Controles bij mw. gedaan, zie somatiek. …”.
3. Wat houdt de klacht in?
Volgens klaagster heeft verweerster valsheid in geschrifte gepleegd door in de medische
rapportage
te schrijven dat zij klaagster meermalen in het zorgverblijf heeft bezocht, terwijl
klaagster
verweerster nooit heeft gezien of gesproken.
4. Wat is het verweer?
Verweerster heeft de klacht bestreden en verwijst daarvoor naar haar rapportage in
het
cliëntendossier.
5. Wat zijn de overwegingen van het college?

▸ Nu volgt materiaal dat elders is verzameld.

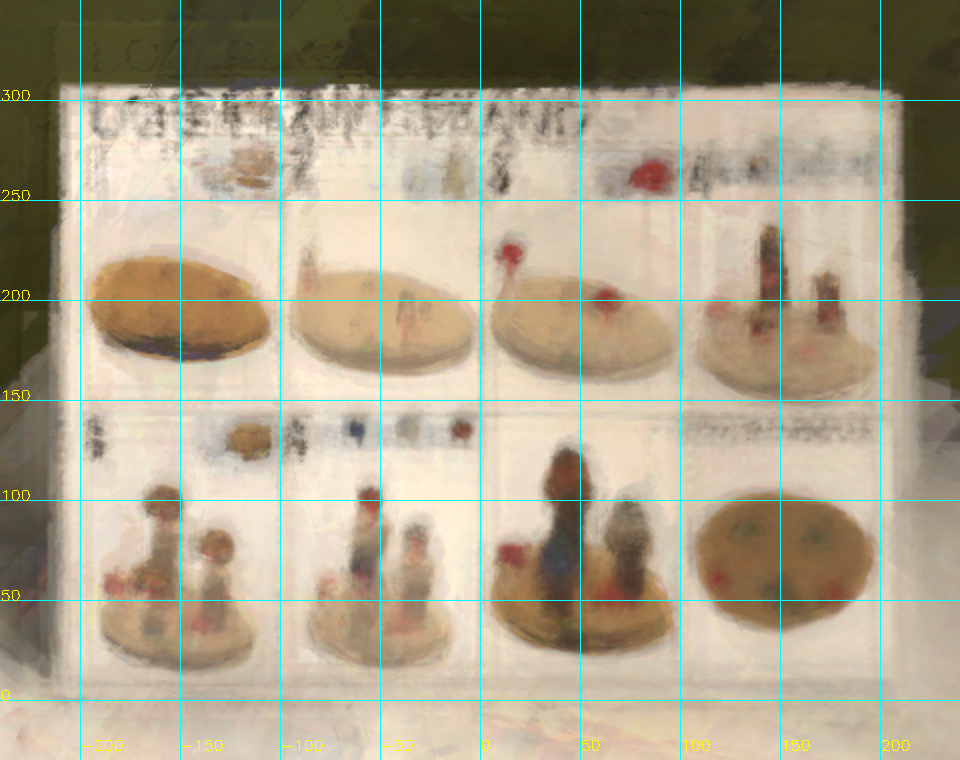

5.1 Het college komt tot de conclusie dat verweerster niet tuchtrechtelijk verwijtbaar
heeft
gehandeld en licht dat als volgt toe.
5.2 Klaagster ontkent dat zij verweerster ooit heeft gezien of gesproken en dat
verweerster
valsheid in geschrifte heeft gepleegd door het tegendeel te beweren. Uit de aantekeningen
van zowel
een betrokken psycholoog in opleiding als van verweerster blijkt dat klaagster en
verweerster
elkaar bij het roken buiten hebben gezien en dat verweerster klaagster meermalen in
het
zorgverblijf heeft gezien, onderzocht en gesproken. Het college heeft geen aanleiding
te
veronderstellen dat in het cliëntendossier iets anders staat beschreven dan wat er
in werkelijkheid
is gebeurd. Noch in klaagsters stellingen, noch in de rest van het dossier is daar
enige aanwijzing
voor te vinden. Van valsheid in geschrifte is dan ook geen sprake. Het college komt
tot het oordeel
dat verweerster niet klachtwaardig heeft gehandeld.
Conclusie
5.3 De conclusie is dat de klacht kennelijk ongegrond is.
6. De beslissing
De klacht is kennelijk ongegrond.
Deze beslissing is gegeven op 21 april 2023 door A.M.J.G. van Maanen, voorzitter,
C.C.B.M. van
Kimmenade, lid-jurist, W.M.E. Bil, I.M. Bonte en D.M. van Etten, leden-beroepsgenoten,
bijgestaan door Y.M.C. Bouman, secretaris.